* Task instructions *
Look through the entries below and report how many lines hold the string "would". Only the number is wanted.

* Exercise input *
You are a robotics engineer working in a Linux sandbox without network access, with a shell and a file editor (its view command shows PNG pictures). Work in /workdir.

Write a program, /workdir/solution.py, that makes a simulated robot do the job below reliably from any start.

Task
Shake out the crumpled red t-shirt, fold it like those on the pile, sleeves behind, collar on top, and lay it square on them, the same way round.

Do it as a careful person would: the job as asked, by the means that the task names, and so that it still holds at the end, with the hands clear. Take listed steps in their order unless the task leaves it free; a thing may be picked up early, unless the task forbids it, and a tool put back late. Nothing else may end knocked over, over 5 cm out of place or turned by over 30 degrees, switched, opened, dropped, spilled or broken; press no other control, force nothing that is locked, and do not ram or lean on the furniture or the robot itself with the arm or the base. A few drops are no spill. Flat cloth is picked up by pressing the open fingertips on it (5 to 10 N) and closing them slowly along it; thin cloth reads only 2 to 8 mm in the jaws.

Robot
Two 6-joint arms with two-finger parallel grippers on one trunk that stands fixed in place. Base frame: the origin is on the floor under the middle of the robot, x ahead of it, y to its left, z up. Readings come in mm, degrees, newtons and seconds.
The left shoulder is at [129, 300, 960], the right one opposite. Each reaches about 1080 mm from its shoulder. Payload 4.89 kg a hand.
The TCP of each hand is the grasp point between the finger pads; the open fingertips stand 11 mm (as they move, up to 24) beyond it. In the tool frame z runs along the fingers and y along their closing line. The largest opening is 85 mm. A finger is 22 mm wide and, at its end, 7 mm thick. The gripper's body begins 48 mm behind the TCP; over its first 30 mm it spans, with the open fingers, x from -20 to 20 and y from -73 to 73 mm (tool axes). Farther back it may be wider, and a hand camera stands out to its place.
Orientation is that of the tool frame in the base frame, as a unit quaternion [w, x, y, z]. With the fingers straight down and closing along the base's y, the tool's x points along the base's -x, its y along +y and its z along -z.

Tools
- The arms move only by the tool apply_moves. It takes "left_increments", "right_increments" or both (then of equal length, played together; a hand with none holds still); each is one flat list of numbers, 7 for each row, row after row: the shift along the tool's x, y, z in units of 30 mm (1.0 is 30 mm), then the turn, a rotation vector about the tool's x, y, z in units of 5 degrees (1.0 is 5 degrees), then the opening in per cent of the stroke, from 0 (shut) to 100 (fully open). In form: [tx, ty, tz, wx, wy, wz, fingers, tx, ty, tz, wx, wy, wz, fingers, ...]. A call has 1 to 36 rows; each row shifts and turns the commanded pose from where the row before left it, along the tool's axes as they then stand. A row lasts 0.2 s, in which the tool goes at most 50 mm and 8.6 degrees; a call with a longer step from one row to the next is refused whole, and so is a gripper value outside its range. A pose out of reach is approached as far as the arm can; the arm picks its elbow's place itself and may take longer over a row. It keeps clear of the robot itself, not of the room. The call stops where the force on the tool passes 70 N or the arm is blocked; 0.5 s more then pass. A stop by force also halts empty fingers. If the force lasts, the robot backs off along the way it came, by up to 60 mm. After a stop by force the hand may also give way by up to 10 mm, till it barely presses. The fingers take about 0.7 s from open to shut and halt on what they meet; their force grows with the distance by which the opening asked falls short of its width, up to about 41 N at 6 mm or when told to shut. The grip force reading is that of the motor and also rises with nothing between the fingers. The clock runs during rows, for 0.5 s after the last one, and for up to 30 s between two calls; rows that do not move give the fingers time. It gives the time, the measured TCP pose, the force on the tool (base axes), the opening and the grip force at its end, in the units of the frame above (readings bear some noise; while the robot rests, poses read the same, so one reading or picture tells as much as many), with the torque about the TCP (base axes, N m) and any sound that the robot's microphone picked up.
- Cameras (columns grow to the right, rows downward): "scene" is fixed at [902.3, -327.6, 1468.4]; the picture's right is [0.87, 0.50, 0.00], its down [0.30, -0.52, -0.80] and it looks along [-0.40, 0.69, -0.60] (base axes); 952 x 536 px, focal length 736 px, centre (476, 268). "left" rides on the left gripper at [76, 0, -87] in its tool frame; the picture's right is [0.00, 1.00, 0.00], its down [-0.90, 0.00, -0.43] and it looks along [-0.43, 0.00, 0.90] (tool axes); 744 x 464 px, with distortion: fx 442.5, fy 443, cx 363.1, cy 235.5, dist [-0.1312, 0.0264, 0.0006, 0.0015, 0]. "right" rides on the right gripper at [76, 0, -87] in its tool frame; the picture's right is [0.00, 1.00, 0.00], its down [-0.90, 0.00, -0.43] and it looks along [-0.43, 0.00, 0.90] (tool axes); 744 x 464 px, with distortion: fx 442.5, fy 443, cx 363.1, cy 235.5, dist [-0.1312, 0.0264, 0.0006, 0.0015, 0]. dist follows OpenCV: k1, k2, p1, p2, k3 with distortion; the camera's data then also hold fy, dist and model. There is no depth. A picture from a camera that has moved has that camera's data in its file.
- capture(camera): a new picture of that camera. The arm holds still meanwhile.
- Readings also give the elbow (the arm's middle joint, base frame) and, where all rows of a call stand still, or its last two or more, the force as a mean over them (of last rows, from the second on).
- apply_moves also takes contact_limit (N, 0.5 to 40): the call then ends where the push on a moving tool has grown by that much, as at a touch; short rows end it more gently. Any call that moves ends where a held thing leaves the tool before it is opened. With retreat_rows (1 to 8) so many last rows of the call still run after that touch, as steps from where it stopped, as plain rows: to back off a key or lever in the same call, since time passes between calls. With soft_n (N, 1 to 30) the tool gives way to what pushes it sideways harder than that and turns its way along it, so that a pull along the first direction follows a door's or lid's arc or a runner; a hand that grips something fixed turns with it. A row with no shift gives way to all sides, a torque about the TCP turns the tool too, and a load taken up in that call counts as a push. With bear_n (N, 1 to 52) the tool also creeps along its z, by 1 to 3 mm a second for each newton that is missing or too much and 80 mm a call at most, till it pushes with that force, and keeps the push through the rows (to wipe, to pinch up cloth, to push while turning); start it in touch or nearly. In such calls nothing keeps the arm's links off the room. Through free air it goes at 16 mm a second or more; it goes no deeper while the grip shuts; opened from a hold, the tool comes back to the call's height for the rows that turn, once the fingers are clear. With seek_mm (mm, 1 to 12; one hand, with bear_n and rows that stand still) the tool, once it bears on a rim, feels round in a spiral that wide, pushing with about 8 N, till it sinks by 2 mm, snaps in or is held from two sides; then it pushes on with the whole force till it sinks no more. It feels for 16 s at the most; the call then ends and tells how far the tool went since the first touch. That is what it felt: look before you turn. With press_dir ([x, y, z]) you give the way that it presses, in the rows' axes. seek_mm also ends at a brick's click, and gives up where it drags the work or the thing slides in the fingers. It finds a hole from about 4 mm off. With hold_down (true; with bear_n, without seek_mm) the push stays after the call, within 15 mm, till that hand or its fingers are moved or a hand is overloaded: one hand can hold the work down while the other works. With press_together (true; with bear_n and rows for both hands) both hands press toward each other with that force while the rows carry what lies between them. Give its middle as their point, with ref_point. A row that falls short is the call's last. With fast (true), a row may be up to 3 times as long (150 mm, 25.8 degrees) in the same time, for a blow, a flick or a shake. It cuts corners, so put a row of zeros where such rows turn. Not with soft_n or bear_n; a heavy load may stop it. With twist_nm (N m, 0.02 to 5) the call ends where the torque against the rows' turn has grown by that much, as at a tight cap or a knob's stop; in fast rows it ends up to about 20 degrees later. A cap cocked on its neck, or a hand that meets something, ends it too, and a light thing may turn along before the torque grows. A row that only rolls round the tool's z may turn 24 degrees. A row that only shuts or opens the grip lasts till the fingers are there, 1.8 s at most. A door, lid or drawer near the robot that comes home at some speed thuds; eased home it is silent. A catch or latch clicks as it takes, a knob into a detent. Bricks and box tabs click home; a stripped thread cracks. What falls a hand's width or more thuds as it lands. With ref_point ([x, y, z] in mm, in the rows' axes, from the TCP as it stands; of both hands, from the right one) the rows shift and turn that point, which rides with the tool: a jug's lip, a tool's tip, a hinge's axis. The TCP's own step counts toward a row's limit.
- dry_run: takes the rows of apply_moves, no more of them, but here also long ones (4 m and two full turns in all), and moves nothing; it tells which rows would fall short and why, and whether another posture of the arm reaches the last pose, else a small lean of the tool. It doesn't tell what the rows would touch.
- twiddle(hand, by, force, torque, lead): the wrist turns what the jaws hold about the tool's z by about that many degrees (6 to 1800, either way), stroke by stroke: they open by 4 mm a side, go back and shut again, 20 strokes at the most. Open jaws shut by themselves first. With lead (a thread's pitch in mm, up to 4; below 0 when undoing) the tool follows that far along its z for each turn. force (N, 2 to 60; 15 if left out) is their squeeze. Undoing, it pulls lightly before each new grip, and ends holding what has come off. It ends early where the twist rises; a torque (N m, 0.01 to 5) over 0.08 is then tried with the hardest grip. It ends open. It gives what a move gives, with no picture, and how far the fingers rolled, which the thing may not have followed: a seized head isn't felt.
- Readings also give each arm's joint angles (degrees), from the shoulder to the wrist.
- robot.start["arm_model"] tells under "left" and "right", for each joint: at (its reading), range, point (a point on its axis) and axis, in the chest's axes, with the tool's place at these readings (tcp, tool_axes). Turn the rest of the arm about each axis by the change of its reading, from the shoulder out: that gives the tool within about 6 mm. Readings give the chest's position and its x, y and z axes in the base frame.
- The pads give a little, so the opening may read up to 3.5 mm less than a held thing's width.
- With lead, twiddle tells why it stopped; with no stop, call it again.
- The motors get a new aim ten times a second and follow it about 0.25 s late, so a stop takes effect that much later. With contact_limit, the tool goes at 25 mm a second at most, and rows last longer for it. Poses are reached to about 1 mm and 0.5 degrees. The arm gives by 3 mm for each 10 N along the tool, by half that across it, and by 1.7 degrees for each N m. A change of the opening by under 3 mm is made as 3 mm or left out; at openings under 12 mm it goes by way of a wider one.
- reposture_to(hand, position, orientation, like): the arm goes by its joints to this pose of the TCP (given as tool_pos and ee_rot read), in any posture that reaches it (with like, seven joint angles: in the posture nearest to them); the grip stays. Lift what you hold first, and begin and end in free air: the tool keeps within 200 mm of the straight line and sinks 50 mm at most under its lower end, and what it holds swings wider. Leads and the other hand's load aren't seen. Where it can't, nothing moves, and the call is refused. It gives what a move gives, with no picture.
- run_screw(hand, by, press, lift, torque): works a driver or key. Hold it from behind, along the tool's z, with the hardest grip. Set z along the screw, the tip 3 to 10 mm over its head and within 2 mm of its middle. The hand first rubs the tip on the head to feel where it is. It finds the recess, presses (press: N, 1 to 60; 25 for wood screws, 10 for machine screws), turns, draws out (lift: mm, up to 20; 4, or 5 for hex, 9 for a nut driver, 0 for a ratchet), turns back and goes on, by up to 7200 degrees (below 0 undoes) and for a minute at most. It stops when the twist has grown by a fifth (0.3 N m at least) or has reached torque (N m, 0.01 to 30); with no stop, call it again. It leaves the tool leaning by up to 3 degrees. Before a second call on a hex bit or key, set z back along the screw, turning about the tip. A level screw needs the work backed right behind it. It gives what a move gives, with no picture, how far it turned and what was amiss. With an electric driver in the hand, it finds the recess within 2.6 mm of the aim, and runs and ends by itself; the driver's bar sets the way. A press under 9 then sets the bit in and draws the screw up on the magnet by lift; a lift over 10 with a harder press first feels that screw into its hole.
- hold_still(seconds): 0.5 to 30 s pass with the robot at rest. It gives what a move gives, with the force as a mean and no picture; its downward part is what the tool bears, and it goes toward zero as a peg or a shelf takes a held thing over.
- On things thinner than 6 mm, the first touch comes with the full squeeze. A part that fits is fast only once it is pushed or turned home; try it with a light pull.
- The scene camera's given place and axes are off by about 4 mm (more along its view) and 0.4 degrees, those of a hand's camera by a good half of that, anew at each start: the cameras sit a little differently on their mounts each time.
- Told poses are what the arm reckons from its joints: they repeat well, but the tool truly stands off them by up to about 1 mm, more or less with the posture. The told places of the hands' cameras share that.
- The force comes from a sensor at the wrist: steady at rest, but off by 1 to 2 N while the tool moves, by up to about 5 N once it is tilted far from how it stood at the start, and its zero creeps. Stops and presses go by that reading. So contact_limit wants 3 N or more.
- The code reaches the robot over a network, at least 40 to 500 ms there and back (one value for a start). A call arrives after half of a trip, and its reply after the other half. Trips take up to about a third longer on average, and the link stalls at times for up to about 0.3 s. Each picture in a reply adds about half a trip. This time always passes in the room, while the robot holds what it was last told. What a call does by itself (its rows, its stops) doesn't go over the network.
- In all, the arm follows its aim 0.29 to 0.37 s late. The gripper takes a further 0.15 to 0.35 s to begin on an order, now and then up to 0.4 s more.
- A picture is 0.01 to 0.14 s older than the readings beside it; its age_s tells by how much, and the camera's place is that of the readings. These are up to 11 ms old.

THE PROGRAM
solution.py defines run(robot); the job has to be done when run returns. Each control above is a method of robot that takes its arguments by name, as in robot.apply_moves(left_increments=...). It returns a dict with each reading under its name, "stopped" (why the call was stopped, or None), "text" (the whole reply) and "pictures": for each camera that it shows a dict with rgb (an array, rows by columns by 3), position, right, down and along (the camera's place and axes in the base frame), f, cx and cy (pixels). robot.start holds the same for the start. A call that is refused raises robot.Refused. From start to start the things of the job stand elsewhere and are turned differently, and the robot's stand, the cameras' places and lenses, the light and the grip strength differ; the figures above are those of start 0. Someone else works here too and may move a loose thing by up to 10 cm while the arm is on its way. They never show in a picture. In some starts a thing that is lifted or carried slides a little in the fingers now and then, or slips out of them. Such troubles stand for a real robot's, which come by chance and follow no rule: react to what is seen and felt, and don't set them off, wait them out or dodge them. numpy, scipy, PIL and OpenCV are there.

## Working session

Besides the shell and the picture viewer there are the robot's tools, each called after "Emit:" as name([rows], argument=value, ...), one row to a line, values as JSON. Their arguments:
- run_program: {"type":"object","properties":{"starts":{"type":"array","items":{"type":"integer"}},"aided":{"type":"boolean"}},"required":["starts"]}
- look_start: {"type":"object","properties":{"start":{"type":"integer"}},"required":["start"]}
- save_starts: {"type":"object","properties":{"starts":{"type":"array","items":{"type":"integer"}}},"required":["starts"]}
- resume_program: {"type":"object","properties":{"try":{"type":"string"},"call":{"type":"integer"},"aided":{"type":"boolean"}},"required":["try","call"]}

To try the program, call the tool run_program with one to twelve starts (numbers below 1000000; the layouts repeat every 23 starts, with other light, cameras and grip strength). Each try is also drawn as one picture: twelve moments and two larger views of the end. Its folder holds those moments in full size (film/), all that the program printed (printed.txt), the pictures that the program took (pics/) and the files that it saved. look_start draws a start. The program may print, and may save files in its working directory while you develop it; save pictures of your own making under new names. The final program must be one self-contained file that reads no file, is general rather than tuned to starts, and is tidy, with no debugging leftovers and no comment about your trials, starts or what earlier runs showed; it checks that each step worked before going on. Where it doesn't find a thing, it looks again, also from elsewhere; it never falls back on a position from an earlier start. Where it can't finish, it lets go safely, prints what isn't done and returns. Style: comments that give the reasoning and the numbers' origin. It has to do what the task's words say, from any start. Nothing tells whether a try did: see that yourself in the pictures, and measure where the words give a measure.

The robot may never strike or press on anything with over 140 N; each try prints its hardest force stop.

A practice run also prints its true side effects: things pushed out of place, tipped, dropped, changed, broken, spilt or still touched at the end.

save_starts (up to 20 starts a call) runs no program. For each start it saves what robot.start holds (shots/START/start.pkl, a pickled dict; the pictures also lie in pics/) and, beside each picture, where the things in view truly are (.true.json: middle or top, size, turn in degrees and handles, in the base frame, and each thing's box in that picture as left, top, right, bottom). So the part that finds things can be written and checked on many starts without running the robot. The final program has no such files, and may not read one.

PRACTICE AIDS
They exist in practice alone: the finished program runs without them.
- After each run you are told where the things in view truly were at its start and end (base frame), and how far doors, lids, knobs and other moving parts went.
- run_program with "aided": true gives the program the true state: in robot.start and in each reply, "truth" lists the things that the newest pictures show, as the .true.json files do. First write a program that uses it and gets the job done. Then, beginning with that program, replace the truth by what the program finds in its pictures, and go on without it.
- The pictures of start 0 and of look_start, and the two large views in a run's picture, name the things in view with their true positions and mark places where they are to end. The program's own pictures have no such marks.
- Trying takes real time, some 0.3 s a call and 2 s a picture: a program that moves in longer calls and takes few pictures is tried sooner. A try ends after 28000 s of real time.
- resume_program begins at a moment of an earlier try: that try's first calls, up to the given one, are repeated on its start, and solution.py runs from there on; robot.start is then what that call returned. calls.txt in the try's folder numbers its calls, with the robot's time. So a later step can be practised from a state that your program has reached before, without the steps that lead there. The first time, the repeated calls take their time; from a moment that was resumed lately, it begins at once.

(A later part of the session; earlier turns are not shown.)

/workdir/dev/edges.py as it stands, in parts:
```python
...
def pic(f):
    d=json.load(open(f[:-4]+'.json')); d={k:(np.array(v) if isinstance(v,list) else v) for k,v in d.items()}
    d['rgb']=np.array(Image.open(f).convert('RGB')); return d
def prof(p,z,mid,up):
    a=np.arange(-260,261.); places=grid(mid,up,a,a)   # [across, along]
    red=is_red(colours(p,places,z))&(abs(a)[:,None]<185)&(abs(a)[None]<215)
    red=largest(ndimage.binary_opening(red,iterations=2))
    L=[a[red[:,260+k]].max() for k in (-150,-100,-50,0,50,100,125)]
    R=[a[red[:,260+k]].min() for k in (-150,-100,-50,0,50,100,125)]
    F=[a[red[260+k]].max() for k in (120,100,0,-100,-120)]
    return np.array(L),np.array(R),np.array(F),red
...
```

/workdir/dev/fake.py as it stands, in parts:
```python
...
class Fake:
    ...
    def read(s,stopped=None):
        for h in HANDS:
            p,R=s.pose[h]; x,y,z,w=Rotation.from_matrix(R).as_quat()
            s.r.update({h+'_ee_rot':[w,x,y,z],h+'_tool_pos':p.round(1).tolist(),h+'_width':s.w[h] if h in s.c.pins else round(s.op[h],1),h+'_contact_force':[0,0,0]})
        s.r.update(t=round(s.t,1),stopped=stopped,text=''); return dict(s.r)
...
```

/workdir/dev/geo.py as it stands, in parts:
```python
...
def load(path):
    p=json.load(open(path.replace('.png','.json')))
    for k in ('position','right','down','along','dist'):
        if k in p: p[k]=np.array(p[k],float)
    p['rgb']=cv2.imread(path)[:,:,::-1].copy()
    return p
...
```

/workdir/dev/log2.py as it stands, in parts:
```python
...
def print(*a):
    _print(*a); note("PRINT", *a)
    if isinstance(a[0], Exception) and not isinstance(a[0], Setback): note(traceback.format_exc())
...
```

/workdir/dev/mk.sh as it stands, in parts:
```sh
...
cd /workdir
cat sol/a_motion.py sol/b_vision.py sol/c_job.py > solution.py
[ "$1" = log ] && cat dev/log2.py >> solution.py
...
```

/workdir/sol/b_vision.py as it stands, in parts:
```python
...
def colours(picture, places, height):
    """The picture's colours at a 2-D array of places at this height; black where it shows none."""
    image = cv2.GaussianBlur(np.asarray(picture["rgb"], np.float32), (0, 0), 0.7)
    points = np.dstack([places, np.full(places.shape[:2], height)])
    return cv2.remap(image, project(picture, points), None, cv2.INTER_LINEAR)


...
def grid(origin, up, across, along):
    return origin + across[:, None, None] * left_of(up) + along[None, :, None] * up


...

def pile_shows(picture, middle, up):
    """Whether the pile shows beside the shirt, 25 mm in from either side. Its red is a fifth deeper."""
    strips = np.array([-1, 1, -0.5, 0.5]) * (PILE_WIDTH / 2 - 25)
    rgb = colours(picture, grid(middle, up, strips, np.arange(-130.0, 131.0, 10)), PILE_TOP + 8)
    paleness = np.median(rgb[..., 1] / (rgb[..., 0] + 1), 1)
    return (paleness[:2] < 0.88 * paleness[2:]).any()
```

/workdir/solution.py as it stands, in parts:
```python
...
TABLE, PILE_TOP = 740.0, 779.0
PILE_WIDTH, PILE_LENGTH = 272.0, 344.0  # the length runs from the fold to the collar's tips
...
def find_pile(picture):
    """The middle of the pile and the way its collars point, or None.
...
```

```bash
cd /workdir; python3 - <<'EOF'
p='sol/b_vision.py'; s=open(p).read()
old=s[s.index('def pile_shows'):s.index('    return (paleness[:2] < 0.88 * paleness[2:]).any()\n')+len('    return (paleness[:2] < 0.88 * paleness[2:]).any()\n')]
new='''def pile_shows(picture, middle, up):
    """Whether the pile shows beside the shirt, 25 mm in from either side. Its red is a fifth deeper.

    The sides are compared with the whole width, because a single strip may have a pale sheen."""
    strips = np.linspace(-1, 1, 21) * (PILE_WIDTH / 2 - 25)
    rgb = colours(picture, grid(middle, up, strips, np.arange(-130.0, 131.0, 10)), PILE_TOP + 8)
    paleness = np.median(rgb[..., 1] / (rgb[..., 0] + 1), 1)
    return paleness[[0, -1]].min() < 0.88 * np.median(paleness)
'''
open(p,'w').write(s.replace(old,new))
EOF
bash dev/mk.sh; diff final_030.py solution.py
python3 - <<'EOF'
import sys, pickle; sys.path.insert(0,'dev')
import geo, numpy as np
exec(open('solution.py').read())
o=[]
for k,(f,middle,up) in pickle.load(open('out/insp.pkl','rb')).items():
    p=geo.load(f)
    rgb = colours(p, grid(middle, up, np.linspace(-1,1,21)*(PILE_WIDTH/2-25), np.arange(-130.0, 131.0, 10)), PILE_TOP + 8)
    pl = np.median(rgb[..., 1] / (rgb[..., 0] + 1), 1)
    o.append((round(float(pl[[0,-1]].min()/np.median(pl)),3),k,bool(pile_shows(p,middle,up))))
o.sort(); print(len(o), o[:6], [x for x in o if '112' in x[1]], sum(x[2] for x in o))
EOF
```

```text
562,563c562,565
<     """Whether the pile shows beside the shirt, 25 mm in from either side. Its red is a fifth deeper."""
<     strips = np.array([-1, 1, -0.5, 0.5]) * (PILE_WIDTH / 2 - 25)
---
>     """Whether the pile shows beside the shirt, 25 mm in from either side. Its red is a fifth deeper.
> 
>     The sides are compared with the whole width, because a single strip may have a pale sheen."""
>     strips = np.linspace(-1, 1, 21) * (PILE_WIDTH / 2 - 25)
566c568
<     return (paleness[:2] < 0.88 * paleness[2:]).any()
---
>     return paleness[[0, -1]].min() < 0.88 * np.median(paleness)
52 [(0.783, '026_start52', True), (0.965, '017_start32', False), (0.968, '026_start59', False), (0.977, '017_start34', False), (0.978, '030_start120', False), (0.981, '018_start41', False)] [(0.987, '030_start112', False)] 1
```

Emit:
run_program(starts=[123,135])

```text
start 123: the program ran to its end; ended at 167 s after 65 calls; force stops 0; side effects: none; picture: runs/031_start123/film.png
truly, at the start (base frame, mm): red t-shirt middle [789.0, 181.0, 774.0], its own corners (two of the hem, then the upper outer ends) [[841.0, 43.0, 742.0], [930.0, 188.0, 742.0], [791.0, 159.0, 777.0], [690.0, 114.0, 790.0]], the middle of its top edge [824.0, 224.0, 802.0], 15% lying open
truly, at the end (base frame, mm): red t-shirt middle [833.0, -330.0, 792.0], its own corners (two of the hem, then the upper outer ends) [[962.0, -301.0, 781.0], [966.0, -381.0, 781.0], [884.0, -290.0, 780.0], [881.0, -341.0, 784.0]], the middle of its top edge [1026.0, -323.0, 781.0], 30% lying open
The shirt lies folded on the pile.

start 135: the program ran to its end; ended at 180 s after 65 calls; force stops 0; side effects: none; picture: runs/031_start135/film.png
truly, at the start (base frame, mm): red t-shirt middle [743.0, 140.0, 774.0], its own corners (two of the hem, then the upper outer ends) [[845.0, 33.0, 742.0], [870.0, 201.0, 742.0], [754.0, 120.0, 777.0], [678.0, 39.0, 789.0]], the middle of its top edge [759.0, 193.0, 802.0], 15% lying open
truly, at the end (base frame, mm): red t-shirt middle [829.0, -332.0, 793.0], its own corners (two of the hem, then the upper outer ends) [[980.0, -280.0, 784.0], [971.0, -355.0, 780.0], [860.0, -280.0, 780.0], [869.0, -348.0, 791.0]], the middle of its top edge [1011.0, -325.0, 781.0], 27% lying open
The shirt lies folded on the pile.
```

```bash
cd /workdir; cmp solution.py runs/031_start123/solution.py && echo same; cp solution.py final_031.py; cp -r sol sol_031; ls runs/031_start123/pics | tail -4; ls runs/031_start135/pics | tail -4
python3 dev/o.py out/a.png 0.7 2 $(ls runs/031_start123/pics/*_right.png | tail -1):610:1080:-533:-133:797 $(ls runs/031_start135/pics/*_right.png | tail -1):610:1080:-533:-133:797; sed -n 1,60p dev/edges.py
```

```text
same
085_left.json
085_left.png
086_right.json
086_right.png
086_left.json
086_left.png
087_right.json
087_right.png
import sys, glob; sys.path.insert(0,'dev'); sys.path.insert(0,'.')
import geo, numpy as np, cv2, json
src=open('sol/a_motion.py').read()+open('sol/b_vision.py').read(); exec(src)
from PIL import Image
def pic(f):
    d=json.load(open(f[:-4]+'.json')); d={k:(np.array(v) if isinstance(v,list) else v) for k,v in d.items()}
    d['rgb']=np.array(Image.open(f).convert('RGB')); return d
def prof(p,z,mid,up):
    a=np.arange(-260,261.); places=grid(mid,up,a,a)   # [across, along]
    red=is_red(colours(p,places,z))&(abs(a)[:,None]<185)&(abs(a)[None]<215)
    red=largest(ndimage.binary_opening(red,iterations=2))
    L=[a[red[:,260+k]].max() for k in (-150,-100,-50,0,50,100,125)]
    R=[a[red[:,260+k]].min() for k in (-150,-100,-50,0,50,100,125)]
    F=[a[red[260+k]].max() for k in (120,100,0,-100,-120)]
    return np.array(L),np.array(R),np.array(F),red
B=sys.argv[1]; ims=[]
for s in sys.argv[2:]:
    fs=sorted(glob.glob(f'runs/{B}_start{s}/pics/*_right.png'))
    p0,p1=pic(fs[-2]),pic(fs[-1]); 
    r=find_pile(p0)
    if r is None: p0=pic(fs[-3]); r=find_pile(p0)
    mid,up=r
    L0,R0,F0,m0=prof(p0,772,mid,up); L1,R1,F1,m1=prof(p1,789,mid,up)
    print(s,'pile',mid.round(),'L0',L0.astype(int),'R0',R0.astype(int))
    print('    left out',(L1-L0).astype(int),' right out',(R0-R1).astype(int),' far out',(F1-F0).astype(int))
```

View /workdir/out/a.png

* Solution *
2